Queixa sobre falta de recompensa pela Mendes Júnior

Um amigo meu foi executivo de uma subsidiária da Mendes Júnior (Caulim do Pará S.A.) na década de 70 e responsável pelo projeto Caulim, que deu origem à maior mina de caulim do Hemisfério Sul, localizada no Pará. A transferência dos direitos minerários da MJ para a empresa francesa Imerys, ocorrida em 1996, foi uma transação no valor de R$ 51,6 milhões (na época equivalente a US$ 51,6 milhões). Este valor foi publicado no Diário Oficial do Estado do Pará, no balanço anual da Imerys, aparecendo como um item do Imobilizado, sob a rubrica de "Direito de exploração de jazida". Este direito deriva diretamente do Decreto de Lavra no. 81.944, de 11 de julho de 1978, assinado pelo Presidente Ernesto Geisel e pelo Ministro Shigeaki Ueki, cobrindo uma área de 10.000 hectares (ou seja, 100 km2).

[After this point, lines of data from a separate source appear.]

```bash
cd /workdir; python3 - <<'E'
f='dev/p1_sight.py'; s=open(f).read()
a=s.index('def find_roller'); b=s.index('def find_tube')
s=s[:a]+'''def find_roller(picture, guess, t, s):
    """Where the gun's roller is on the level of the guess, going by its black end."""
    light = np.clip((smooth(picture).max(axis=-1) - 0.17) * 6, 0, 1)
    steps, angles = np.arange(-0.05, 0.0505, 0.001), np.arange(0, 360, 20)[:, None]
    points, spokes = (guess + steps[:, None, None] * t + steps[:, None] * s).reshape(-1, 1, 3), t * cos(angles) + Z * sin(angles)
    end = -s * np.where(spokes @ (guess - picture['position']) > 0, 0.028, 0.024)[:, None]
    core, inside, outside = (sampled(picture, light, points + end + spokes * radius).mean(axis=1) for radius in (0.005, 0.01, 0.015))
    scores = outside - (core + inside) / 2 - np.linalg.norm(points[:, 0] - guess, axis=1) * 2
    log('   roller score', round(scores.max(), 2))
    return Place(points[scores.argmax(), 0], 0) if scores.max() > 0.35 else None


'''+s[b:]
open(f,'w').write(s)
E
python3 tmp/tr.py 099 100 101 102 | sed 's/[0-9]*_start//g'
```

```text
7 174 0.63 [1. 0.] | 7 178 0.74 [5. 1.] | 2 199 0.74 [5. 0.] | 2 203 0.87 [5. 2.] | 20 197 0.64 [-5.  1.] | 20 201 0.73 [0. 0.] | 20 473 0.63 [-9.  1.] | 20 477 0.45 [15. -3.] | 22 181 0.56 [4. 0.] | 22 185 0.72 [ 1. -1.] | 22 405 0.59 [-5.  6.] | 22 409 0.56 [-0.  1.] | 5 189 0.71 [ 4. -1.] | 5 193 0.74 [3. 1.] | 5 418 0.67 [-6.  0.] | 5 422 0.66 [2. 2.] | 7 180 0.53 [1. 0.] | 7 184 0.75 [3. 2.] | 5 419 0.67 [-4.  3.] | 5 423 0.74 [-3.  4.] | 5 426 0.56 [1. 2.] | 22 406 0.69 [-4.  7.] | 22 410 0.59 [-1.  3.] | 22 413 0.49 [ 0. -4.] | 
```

Tendo deixado a Mendes Júnior em 1982, ele nunca foi procurado por Murillo Mendes para receber uma recompensa por esta transação milionária, realizada em 1996. Na época MM estava supostamente com a cabeça quente por conta das disputas judiciais com o Banco do Brasil (obras do Iraque) e com a Chesf e governo de Pernambuco (usina de Itaparica). Tudo indica que houve um lamentável esquecimento de recompensar o meu amigo pelo belo negócio do caulim. Esta mina propicia exportações da ordem de US$ 200 milhões anuais para o caixa da Imerys, sediada em Paris. Meu amigo já tentou várias vezes ser recebido por Murillo Mendes, mas ele não lhe concede essa oportunidade. A falta de qualquer recompensa é um caso inédito na história da mineração brasileira.

Imagens: 
Mina de caulim da RCC-Imerys, em área de 100 km2 , resultante do decreto de lavra outorgado originalmente à Mendes Júnior.
Outra vista da mina de caulim da RCC-Imerys, na bacia do rio Capim.
Prospecção de caulim na área dos alvarás de pesquisa concedidos pelo DNPM à Mendes Júnior em 1971.
Vista do acampamento da Mendes Júnior, à margem esquerda do rio Capim, no início do projeto.